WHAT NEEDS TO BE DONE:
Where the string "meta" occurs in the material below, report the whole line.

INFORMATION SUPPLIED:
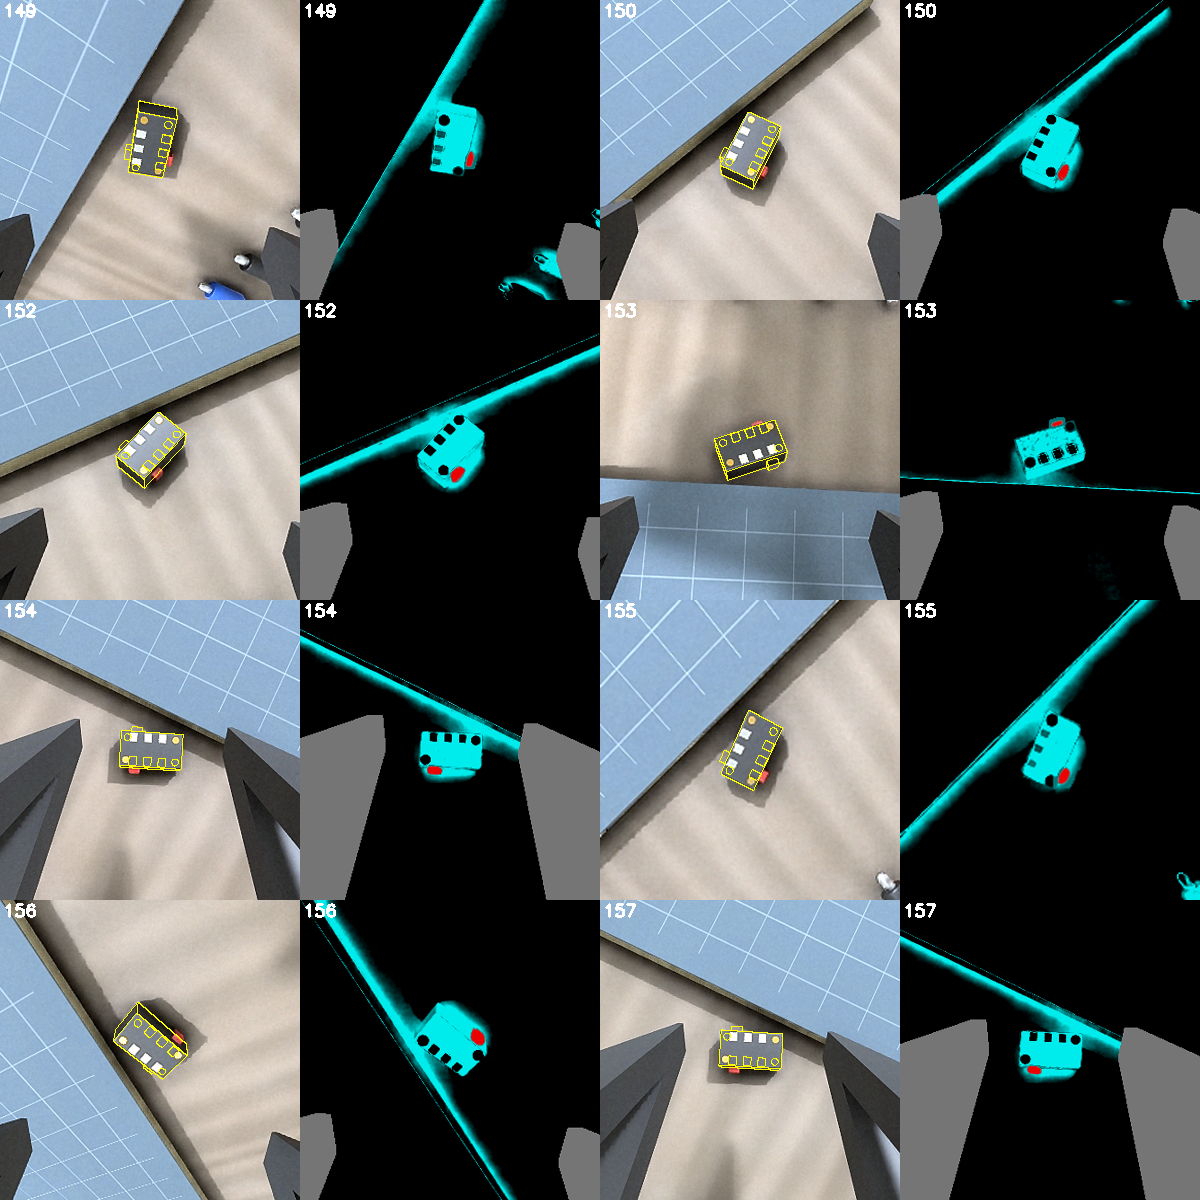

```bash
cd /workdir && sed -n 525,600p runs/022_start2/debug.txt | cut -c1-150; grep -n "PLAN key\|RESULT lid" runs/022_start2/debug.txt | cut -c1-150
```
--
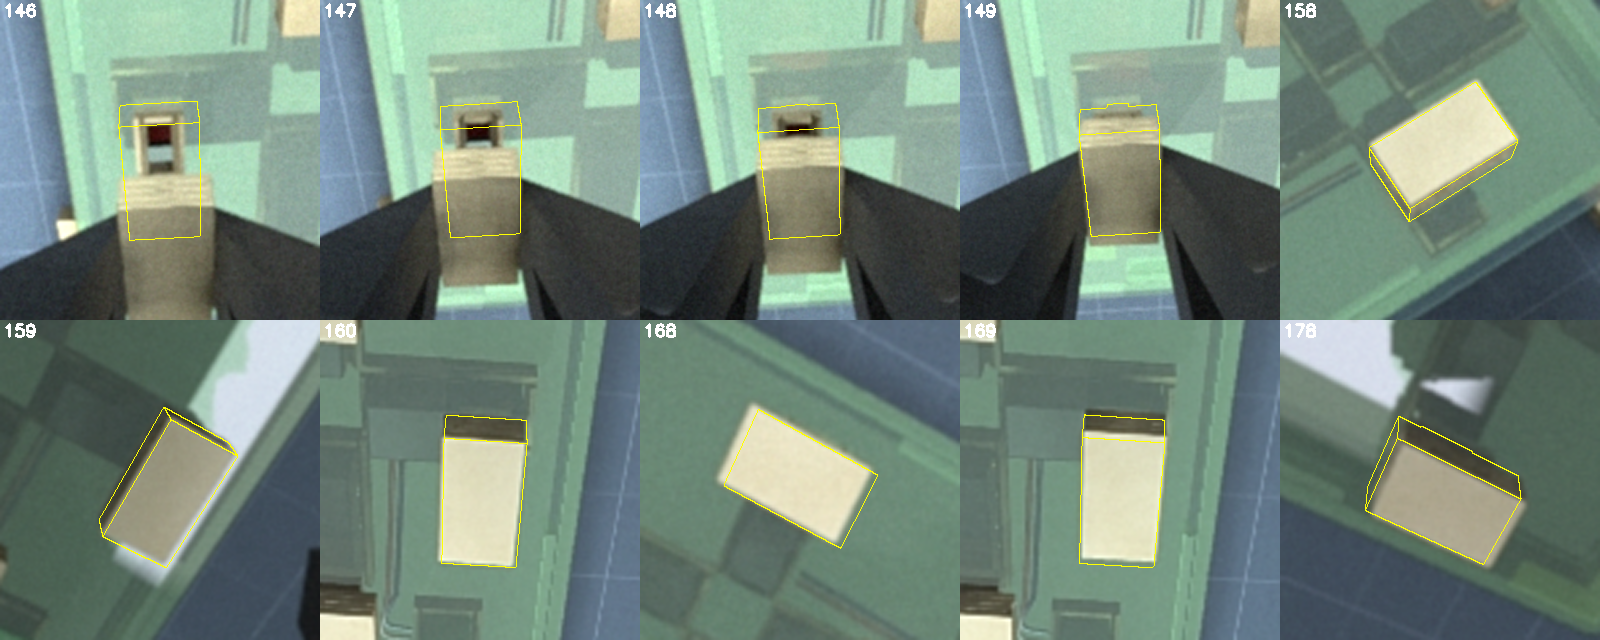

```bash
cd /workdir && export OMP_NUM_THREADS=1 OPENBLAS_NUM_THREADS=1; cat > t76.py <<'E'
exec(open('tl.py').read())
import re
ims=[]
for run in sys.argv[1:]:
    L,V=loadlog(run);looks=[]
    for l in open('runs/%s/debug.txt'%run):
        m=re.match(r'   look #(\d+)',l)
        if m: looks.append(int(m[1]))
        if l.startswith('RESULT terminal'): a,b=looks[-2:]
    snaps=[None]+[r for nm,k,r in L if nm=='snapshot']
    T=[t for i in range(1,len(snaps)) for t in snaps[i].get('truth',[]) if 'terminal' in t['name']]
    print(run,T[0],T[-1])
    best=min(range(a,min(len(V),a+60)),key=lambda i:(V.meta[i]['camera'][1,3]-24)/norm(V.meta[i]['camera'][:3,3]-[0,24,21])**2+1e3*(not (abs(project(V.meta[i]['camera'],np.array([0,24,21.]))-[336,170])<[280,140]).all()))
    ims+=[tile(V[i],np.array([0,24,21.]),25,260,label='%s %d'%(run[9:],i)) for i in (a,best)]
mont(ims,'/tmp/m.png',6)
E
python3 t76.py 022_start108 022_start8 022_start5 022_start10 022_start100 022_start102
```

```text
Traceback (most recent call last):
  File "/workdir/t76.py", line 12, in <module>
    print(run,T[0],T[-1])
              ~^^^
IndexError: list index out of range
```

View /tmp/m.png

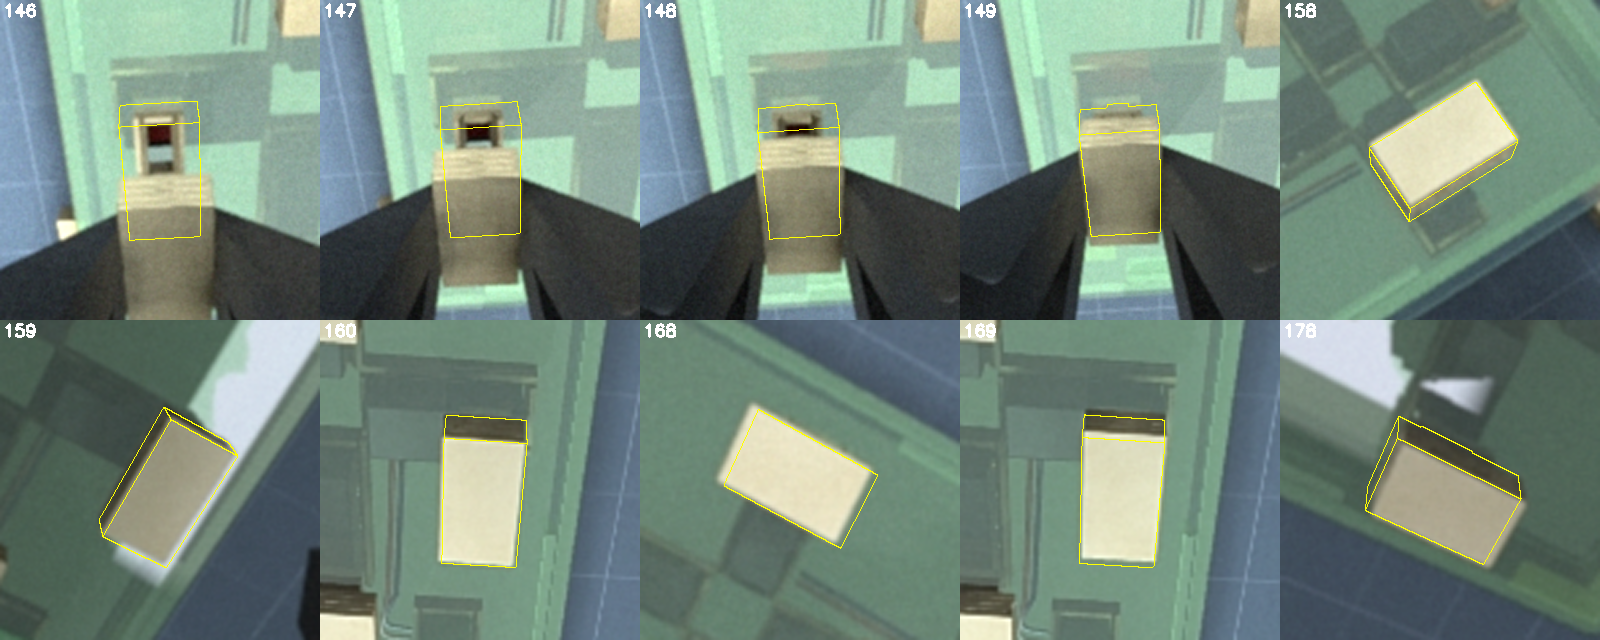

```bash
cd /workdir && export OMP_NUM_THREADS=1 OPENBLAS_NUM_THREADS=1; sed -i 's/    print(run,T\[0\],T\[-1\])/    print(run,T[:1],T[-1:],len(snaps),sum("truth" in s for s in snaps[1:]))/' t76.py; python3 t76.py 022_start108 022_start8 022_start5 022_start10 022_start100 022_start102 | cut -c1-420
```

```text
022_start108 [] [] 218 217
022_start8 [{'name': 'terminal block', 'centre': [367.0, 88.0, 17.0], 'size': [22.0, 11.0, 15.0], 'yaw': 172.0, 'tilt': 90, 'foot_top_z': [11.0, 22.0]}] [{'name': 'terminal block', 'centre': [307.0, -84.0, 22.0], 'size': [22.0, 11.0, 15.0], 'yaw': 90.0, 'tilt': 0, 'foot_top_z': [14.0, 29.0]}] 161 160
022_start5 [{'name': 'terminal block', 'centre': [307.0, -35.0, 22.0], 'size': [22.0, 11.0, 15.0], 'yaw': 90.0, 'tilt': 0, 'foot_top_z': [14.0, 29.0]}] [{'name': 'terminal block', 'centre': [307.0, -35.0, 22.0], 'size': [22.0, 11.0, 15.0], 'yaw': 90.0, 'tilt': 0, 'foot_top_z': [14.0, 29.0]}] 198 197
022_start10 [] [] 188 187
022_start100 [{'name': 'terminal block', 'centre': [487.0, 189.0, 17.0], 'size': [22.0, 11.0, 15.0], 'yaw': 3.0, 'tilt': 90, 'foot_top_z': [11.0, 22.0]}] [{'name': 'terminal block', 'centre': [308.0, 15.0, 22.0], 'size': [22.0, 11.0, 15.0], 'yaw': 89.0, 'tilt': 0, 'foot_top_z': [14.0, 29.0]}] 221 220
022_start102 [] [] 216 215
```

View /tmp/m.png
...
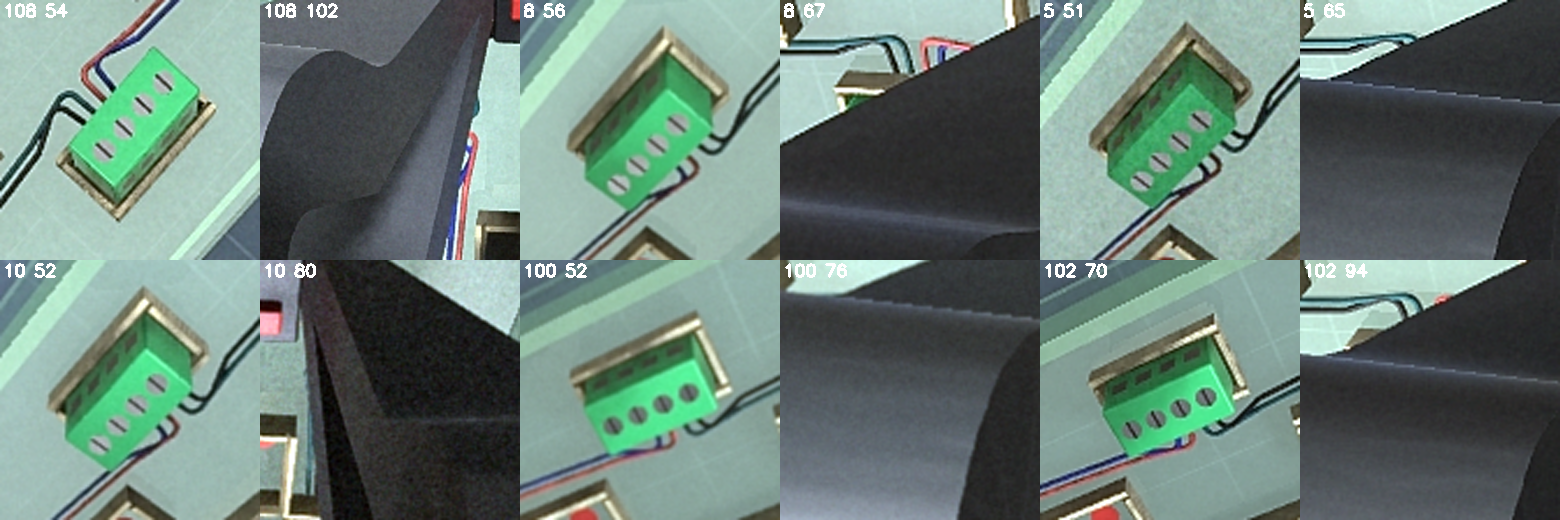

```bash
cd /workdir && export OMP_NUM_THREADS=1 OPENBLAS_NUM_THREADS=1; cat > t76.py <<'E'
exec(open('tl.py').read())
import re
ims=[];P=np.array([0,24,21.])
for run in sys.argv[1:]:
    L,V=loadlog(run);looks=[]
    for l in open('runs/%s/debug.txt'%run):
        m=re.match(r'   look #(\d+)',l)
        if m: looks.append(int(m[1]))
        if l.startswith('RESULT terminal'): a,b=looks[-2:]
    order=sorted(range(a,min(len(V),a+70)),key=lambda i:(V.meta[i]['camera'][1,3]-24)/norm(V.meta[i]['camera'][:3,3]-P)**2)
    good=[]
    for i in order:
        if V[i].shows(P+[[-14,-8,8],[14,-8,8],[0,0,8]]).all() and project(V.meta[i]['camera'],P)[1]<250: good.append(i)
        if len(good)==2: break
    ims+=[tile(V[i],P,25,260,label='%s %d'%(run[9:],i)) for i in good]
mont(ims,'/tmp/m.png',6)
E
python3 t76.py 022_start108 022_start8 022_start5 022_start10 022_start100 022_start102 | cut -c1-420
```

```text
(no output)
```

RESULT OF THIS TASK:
    best=min(range(a,min(len(V),a+60)),key=lambda i:(V.meta[i]['camera'][1,3]-24)/norm(V.meta[i]['camera'][:3,3]-[0,24,21])**2+1e3*(not (abs(project(V.meta[i]['camera'],np.array([0,24,21.]))-[336,170])<[280,140]).all()))
    order=sorted(range(a,min(len(V),a+70)),key=lambda i:(V.meta[i]['camera'][1,3]-24)/norm(V.meta[i]['camera'][:3,3]-P)**2)
        if V[i].shows(P+[[-14,-8,8],[14,-8,8],[0,0,8]]).all() and project(V.meta[i]['camera'],P)[1]<250: good.append(i)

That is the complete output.